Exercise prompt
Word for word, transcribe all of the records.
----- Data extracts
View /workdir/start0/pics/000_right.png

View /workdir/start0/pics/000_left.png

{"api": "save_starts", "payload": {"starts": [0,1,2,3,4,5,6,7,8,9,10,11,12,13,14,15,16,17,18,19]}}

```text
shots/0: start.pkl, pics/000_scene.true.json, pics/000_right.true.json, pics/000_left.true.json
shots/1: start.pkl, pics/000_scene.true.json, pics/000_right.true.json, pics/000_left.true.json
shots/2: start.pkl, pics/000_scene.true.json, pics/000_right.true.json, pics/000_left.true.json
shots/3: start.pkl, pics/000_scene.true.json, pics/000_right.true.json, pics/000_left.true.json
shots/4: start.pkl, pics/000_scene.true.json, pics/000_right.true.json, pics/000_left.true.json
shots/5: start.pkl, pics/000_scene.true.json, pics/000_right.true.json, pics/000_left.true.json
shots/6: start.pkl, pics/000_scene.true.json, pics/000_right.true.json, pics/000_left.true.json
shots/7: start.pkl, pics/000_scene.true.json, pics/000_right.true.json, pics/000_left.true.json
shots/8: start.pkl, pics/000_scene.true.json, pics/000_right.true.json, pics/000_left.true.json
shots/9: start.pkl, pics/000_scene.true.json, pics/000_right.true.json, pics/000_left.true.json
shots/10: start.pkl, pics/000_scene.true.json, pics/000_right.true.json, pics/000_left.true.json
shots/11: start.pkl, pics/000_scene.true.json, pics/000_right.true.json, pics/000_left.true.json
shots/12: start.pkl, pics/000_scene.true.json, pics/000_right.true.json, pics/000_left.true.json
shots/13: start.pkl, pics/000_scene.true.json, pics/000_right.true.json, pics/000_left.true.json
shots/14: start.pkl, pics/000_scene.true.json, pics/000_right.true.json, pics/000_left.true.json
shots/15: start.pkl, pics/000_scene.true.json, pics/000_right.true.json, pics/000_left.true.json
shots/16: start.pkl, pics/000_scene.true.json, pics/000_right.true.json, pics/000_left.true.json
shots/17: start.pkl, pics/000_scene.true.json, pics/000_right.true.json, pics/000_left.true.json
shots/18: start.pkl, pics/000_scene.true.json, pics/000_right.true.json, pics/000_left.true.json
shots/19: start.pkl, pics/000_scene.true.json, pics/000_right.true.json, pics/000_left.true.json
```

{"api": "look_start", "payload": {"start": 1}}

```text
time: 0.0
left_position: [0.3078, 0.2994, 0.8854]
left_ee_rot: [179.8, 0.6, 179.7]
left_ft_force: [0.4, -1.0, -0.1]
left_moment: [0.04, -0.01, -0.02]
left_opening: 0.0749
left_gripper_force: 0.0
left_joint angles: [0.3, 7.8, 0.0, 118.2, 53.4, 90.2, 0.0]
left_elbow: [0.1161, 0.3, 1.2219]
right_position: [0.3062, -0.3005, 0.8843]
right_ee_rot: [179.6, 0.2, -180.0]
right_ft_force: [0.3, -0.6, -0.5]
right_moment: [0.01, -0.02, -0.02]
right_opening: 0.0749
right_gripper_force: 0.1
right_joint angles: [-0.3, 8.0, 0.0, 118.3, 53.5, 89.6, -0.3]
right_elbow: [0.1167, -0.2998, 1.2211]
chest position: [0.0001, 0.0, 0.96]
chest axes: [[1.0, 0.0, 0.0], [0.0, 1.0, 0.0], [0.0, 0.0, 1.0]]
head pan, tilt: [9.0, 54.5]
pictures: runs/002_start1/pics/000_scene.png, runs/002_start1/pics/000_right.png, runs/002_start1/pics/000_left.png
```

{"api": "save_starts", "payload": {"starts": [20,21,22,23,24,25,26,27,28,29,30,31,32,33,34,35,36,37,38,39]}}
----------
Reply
View /workdir/start0/pics/000_right.png

View /workdir/start0/pics/000_left.png

{"api": "save_starts", "payload": {"starts": [0,1,2,3,4,5,6,7,8,9,10,11,12,13,14,15,16,17,18,19]}}

```text
shots/0: start.pkl, pics/000_scene.true.json, pics/000_right.true.json, pics/000_left.true.json
shots/1: start.pkl, pics/000_scene.true.json, pics/000_right.true.json, pics/000_left.true.json
shots/2: start.pkl, pics/000_scene.true.json, pics/000_right.true.json, pics/000_left.true.json
shots/3: start.pkl, pics/000_scene.true.json, pics/000_right.true.json, pics/000_left.true.json
shots/4: start.pkl, pics/000_scene.true.json, pics/000_right.true.json, pics/000_left.true.json
shots/5: start.pkl, pics/000_scene.true.json, pics/000_right.true.json, pics/000_left.true.json
shots/6: start.pkl, pics/000_scene.true.json, pics/000_right.true.json, pics/000_left.true.json
shots/7: start.pkl, pics/000_scene.true.json, pics/000_right.true.json, pics/000_left.true.json
shots/8: start.pkl, pics/000_scene.true.json, pics/000_right.true.json, pics/000_left.true.json
shots/9: start.pkl, pics/000_scene.true.json, pics/000_right.true.json, pics/000_left.true.json
shots/10: start.pkl, pics/000_scene.true.json, pics/000_right.true.json, pics/000_left.true.json
shots/11: start.pkl, pics/000_scene.true.json, pics/000_right.true.json, pics/000_left.true.json
shots/12: start.pkl, pics/000_scene.true.json, pics/000_right.true.json, pics/000_left.true.json
shots/13: start.pkl, pics/000_scene.true.json, pics/000_right.true.json, pics/000_left.true.json
shots/14: start.pkl, pics/000_scene.true.json, pics/000_right.true.json, pics/000_left.true.json
shots/15: start.pkl, pics/000_scene.true.json, pics/000_right.true.json, pics/000_left.true.json
shots/16: start.pkl, pics/000_scene.true.json, pics/000_right.true.json, pics/000_left.true.json
shots/17: start.pkl, pics/000_scene.true.json, pics/000_right.true.json, pics/000_left.true.json
shots/18: start.pkl, pics/000_scene.true.json, pics/000_right.true.json, pics/000_left.true.json
shots/19: start.pkl, pics/000_scene.true.json, pics/000_right.true.json, pics/000_left.true.json
```

{"api": "look_start", "payload": {"start": 1}}

```text
time: 0.0
left_position: [0.3078, 0.2994, 0.8854]
left_ee_rot: [179.8, 0.6, 179.7]
left_ft_force: [0.4, -1.0, -0.1]
left_moment: [0.04, -0.01, -0.02]
left_opening: 0.0749
left_gripper_force: 0.0
left_joint angles: [0.3, 7.8, 0.0, 118.2, 53.4, 90.2, 0.0]
left_elbow: [0.1161, 0.3, 1.2219]
right_position: [0.3062, -0.3005, 0.8843]
right_ee_rot: [179.6, 0.2, -180.0]
right_ft_force: [0.3, -0.6, -0.5]
right_moment: [0.01, -0.02, -0.02]
right_opening: 0.0749
right_gripper_force: 0.1
right_joint angles: [-0.3, 8.0, 0.0, 118.3, 53.5, 89.6, -0.3]
right_elbow: [0.1167, -0.2998, 1.2211]
chest position: [0.0001, 0.0, 0.96]
chest axes: [[1.0, 0.0, 0.0], [0.0, 1.0, 0.0], [0.0, 0.0, 1.0]]
head pan, tilt: [9.0, 54.5]
pictures: runs/002_start1/pics/000_scene.png, runs/002_start1/pics/000_right.png, runs/002_start1/pics/000_left.png
```

{"api": "save_starts", "payload": {"starts": [20,21,22,23,24,25,26,27,28,29,30,31,32,33,34,35,36,37,38,39]}}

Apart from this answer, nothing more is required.